It was a casus belli premised on the argument that Saddam could not vaporize the invasion force in a final act of defiance.
I'm wondering if we watched a different Iraq war.
I remember nothing but breathless exhortations about him definitely having WMDs. And that there was evidence because of yellow cake refinement. I don't even really know what that is. But then we invaded Iraq and there was a two or three year search for WMDs that then turned out to be totally fruitless. The only thing approaching WMDs were the defunct chemical weapons stockpiles we gave to them to fight Iran.
For a lot of people it was a huge black pill moment on media credibility.
Agreed on "breathless exhortations", but ... there is a but. Certainly many people walked away thinking the purpose of Iraq war to get rid of Saddam's nukes but I can't really find evidence anyone ever said they had nukes. Overuse of word "WMD" is another move that was both brilliant yet frustrating: conflated anything from mustard gas to nerve agents and nuclear weapons.

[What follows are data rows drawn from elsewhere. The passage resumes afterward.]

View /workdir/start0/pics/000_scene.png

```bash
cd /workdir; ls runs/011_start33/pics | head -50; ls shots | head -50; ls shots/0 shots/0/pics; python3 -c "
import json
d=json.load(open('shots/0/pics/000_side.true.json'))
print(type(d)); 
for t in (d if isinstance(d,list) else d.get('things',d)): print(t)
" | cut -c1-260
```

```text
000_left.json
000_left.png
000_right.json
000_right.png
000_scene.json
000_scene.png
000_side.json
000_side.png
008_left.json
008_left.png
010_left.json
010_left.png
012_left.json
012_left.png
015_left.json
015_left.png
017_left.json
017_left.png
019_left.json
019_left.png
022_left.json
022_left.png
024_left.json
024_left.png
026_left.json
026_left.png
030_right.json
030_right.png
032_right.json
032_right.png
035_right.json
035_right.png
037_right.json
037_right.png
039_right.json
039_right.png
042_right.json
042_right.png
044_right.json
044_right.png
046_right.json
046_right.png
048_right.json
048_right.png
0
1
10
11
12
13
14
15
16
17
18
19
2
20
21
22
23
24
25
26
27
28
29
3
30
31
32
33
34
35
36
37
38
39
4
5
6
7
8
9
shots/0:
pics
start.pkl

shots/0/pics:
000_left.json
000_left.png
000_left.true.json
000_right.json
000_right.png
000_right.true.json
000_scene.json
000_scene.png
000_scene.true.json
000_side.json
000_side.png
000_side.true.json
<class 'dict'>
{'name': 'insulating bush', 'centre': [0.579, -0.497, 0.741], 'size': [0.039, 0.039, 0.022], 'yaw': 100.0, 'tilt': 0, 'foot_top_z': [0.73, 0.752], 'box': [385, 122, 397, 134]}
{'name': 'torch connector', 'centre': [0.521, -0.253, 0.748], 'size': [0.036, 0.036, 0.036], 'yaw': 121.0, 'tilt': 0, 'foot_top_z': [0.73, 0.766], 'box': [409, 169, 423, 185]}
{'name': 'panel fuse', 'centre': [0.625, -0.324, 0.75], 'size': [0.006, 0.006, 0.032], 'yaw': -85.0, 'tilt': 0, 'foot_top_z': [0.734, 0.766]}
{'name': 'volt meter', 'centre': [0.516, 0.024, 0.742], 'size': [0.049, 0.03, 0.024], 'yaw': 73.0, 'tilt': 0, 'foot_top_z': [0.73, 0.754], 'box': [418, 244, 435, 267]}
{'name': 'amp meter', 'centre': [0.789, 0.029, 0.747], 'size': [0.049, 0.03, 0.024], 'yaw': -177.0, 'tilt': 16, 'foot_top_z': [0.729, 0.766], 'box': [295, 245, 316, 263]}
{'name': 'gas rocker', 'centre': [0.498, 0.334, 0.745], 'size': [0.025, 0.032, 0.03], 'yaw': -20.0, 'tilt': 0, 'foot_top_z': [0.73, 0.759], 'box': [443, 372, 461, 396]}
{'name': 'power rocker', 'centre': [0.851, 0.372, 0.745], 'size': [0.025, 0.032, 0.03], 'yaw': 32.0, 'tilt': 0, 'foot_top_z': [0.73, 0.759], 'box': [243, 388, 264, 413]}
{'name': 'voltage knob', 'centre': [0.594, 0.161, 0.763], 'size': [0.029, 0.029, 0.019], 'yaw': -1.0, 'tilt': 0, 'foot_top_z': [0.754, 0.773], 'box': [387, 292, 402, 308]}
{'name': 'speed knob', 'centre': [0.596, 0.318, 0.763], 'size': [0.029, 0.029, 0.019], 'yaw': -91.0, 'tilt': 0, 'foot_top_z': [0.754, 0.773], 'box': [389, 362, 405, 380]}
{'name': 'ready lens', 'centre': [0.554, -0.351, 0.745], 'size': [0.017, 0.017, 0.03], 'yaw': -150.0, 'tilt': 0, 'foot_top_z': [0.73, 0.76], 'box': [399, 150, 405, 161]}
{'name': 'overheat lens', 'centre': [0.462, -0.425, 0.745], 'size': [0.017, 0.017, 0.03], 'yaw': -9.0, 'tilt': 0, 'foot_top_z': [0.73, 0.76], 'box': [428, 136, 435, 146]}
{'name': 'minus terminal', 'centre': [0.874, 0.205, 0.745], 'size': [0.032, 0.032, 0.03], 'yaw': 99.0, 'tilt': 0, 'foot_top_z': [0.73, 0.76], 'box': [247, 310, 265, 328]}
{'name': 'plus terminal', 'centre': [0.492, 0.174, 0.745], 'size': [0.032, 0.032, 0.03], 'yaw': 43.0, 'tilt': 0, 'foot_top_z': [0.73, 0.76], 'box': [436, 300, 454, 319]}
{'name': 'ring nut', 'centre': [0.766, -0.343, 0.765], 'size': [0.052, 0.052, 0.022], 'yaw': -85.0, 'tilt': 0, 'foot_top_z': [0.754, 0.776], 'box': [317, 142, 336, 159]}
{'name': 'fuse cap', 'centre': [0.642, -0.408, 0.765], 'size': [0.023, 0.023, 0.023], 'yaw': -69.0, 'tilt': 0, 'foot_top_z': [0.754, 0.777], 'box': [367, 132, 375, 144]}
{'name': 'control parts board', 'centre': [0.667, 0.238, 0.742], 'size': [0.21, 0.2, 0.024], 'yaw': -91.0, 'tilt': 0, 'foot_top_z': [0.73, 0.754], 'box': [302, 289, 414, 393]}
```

Like, here's the press release of February 5 2003 briefing to UNSC by Colin Powell. Powell made many claims: that Iraq was hiding stuff from the inspectors and that Iraq had had a biological and chemical weapons programs in 1990s (true), that Saddam had mobile laboratories (not), that Saddam "remained determined to acquire nuclear weapons" and was trying to acquire various machines such as high-specification aluminum tubes and magnets and machines (not really). Afterwards, it became evident the Saddam's nuclear program was vaporware and had been after the 1990s, but notice how elusive the original claims were here: "Those illicit procurement efforts showed that Saddam Hussein was very much focused on putting in place the key missing piece from his nuclear weapons programme -– the ability to produce fissile material." Tubes, magnets, "Saddam Hussein very focused on", "key missing piece". Sounds very scary indeed, but it was not a claim that Saddam had yet nukes.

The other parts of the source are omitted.